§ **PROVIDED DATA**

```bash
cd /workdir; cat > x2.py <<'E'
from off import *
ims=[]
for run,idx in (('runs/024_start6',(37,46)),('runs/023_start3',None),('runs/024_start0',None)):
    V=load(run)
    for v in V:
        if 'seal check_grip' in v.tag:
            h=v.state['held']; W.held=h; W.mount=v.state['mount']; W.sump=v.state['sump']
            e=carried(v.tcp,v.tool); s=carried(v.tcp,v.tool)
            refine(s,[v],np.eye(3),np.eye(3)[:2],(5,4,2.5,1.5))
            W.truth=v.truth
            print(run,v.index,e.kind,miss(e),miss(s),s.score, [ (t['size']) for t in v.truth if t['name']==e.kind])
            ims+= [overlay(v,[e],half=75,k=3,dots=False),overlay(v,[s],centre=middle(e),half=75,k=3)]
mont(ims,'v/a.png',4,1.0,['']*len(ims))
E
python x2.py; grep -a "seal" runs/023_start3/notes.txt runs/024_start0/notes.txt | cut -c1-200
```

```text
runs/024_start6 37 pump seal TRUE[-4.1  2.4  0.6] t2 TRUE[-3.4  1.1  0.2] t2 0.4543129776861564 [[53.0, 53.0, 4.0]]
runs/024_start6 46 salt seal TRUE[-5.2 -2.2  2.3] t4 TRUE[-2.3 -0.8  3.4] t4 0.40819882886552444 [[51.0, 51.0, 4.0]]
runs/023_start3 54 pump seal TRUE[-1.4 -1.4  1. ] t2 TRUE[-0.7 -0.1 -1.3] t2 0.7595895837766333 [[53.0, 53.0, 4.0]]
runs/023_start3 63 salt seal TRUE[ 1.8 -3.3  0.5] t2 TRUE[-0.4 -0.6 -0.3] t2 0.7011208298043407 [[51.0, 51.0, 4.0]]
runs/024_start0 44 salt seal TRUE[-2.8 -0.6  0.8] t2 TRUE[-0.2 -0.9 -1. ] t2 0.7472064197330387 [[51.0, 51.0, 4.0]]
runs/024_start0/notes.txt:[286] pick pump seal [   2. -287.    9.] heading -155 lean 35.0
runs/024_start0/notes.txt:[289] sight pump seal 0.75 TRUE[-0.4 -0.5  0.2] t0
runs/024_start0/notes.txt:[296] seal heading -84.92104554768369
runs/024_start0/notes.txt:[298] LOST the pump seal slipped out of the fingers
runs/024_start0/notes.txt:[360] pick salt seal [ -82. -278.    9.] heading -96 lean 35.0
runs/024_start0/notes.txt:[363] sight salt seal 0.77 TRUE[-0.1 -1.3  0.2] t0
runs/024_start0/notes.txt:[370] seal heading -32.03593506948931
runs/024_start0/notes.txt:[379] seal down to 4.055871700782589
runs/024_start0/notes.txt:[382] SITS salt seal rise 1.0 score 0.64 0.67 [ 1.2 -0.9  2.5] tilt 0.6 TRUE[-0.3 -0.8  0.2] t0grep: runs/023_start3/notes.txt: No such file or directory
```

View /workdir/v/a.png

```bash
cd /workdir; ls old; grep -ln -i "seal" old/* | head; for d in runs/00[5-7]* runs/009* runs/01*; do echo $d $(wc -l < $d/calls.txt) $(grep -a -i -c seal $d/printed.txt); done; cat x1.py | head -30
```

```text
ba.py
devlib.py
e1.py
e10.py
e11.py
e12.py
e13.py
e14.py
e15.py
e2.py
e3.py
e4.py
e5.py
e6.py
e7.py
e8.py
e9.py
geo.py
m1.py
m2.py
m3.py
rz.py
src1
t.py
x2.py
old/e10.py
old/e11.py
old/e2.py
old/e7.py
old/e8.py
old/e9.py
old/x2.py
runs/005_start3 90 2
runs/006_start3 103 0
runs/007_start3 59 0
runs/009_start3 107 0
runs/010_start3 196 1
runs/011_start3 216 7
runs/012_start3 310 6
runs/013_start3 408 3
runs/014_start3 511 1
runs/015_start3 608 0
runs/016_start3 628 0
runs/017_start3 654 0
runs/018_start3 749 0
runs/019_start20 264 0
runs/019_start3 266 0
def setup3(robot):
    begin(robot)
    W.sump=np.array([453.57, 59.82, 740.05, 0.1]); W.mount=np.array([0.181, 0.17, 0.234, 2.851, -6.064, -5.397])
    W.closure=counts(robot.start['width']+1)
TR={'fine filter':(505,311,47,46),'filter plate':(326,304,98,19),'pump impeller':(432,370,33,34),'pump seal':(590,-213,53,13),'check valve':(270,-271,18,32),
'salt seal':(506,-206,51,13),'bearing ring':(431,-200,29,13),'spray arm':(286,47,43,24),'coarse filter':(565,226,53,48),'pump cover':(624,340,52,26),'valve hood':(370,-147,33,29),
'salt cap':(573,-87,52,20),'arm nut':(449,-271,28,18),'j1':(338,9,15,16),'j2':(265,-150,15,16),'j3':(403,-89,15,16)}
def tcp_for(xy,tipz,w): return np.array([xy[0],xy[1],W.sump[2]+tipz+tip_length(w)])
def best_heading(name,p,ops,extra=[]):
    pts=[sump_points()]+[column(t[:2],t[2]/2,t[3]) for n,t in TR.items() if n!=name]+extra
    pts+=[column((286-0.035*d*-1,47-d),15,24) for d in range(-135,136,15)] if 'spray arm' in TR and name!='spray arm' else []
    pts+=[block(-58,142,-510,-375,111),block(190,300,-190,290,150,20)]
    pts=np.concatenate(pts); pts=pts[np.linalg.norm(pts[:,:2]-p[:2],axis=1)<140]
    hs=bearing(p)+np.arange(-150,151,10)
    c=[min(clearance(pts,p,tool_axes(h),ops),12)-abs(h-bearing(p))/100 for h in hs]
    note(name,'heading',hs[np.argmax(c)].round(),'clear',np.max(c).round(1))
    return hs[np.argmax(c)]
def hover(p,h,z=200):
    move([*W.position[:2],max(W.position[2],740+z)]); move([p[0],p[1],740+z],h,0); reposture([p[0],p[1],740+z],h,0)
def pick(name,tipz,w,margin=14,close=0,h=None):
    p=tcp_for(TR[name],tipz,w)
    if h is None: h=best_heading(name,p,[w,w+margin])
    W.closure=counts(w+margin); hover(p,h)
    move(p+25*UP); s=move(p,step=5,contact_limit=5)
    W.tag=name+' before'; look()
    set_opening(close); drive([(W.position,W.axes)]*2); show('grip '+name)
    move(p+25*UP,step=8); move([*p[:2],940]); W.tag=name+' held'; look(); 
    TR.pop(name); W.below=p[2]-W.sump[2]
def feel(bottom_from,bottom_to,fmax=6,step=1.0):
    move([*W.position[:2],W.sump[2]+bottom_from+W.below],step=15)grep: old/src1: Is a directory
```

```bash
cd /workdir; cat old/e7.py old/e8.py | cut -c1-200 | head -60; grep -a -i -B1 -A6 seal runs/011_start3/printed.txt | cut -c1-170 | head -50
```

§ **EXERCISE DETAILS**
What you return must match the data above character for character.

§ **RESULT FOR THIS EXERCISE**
```bash
cd /workdir; cat > x2.py <<'E'
from off import *
ims=[]
for run,idx in (('runs/024_start6',(37,46)),('runs/023_start3',None),('runs/024_start0',None)):
    V=load(run)
    for v in V:
        if 'seal check_grip' in v.tag:
            h=v.state['held']; W.held=h; W.mount=v.state['mount']; W.sump=v.state['sump']
            e=carried(v.tcp,v.tool); s=carried(v.tcp,v.tool)
            refine(s,[v],np.eye(3),np.eye(3)[:2],(5,4,2.5,1.5))
            W.truth=v.truth
            print(run,v.index,e.kind,miss(e),miss(s),s.score, [ (t['size']) for t in v.truth if t['name']==e.kind])
            ims+= [overlay(v,[e],half=75,k=3,dots=False),overlay(v,[s],centre=middle(e),half=75,k=3)]
mont(ims,'v/a.png',4,1.0,['']*len(ims))
E
python x2.py; grep -a "seal" runs/023_start3/notes.txt runs/024_start0/notes.txt | cut -c1-200
```

```text
runs/024_start6 37 pump seal TRUE[-4.1  2.4  0.6] t2 TRUE[-3.4  1.1  0.2] t2 0.4543129776861564 [[53.0, 53.0, 4.0]]
runs/024_start6 46 salt seal TRUE[-5.2 -2.2  2.3] t4 TRUE[-2.3 -0.8  3.4] t4 0.40819882886552444 [[51.0, 51.0, 4.0]]
runs/023_start3 54 pump seal TRUE[-1.4 -1.4  1. ] t2 TRUE[-0.7 -0.1 -1.3] t2 0.7595895837766333 [[53.0, 53.0, 4.0]]
runs/023_start3 63 salt seal TRUE[ 1.8 -3.3  0.5] t2 TRUE[-0.4 -0.6 -0.3] t2 0.7011208298043407 [[51.0, 51.0, 4.0]]
runs/024_start0 44 salt seal TRUE[-2.8 -0.6  0.8] t2 TRUE[-0.2 -0.9 -1. ] t2 0.7472064197330387 [[51.0, 51.0, 4.0]]
runs/024_start0/notes.txt:[286] pick pump seal [   2. -287.    9.] heading -155 lean 35.0
runs/024_start0/notes.txt:[289] sight pump seal 0.75 TRUE[-0.4 -0.5  0.2] t0
runs/024_start0/notes.txt:[296] seal heading -84.92104554768369
runs/024_start0/notes.txt:[298] LOST the pump seal slipped out of the fingers
runs/024_start0/notes.txt:[360] pick salt seal [ -82. -278.    9.] heading -96 lean 35.0
runs/024_start0/notes.txt:[363] sight salt seal 0.77 TRUE[-0.1 -1.3  0.2] t0
runs/024_start0/notes.txt:[370] seal heading -32.03593506948931
runs/024_start0/notes.txt:[379] seal down to 4.055871700782589
runs/024_start0/notes.txt:[382] SITS salt seal rise 1.0 score 0.64 0.67 [ 1.2 -0.9  2.5] tilt 0.6 TRUE[-0.3 -0.8  0.2] t0grep: runs/023_start3/notes.txt: No such file or directory
```

View /workdir/v/a.png

```bash
cd /workdir; ls old; grep -ln -i "seal" old/* | head; for d in runs/00[5-7]* runs/009* runs/01*; do echo $d $(wc -l < $d/calls.txt) $(grep -a -i -c seal $d/printed.txt); done; cat x1.py | head -30
```

```text
ba.py
devlib.py
e1.py
e10.py
e11.py
e12.py
e13.py
e14.py
e15.py
e2.py
e3.py
e4.py
e5.py
e6.py
e7.py
e8.py
e9.py
geo.py
m1.py
m2.py
m3.py
rz.py
src1
t.py
x2.py
old/e10.py
old/e11.py
old/e2.py
old/e7.py
old/e8.py
old/e9.py
old/x2.py
runs/005_start3 90 2
runs/006_start3 103 0
runs/007_start3 59 0
runs/009_start3 107 0
runs/010_start3 196 1
runs/011_start3 216 7
runs/012_start3 310 6
runs/013_start3 408 3
runs/014_start3 511 1
runs/015_start3 608 0
runs/016_start3 628 0
runs/017_start3 654 0
runs/018_start3 749 0
runs/019_start20 264 0
runs/019_start3 266 0
def setup3(robot):
    begin(robot)
    W.sump=np.array([453.57, 59.82, 740.05, 0.1]); W.mount=np.array([0.181, 0.17, 0.234, 2.851, -6.064, -5.397])
    W.closure=counts(robot.start['width']+1)
TR={'fine filter':(505,311,47,46),'filter plate':(326,304,98,19),'pump impeller':(432,370,33,34),'pump seal':(590,-213,53,13),'check valve':(270,-271,18,32),
'salt seal':(506,-206,51,13),'bearing ring':(431,-200,29,13),'spray arm':(286,47,43,24),'coarse filter':(565,226,53,48),'pump cover':(624,340,52,26),'valve hood':(370,-147,33,29),
'salt cap':(573,-87,52,20),'arm nut':(449,-271,28,18),'j1':(338,9,15,16),'j2':(265,-150,15,16),'j3':(403,-89,15,16)}
def tcp_for(xy,tipz,w): return np.array([xy[0],xy[1],W.sump[2]+tipz+tip_length(w)])
def best_heading(name,p,ops,extra=[]):
    pts=[sump_points()]+[column(t[:2],t[2]/2,t[3]) for n,t in TR.items() if n!=name]+extra
    pts+=[column((286-0.035*d*-1,47-d),15,24) for d in range(-135,136,15)] if 'spray arm' in TR and name!='spray arm' else []
    pts+=[block(-58,142,-510,-375,111),block(190,300,-190,290,150,20)]
    pts=np.concatenate(pts); pts=pts[np.linalg.norm(pts[:,:2]-p[:2],axis=1)<140]
    hs=bearing(p)+np.arange(-150,151,10)
    c=[min(clearance(pts,p,tool_axes(h),ops),12)-abs(h-bearing(p))/100 for h in hs]
    note(name,'heading',hs[np.argmax(c)].round(),'clear',np.max(c).round(1))
    return hs[np.argmax(c)]
def hover(p,h,z=200):
    move([*W.position[:2],max(W.position[2],740+z)]); move([p[0],p[1],740+z],h,0); reposture([p[0],p[1],740+z],h,0)
def pick(name,tipz,w,margin=14,close=0,h=None):
    p=tcp_for(TR[name],tipz,w)
    if h is None: h=best_heading(name,p,[w,w+margin])
    W.closure=counts(w+margin); hover(p,h)
    move(p+25*UP); s=move(p,step=5,contact_limit=5)
    W.tag=name+' before'; look()
    set_opening(close); drive([(W.position,W.axes)]*2); show('grip '+name)
    move(p+25*UP,step=8); move([*p[:2],940]); W.tag=name+' held'; look(); 
    TR.pop(name); W.below=p[2]-W.sump[2]
def feel(bottom_from,bottom_to,fmax=6,step=1.0):
    move([*W.position[:2],W.sump[2]+bottom_from+W.below],step=15)grep: old/src1: Is a directory
```

```bash
cd /workdir; cat old/e7.py old/e8.py | cut -c1-200 | head -60; grep -a -i -B1 -A6 seal runs/011_start3/printed.txt | cut -c1-170 | head -50
```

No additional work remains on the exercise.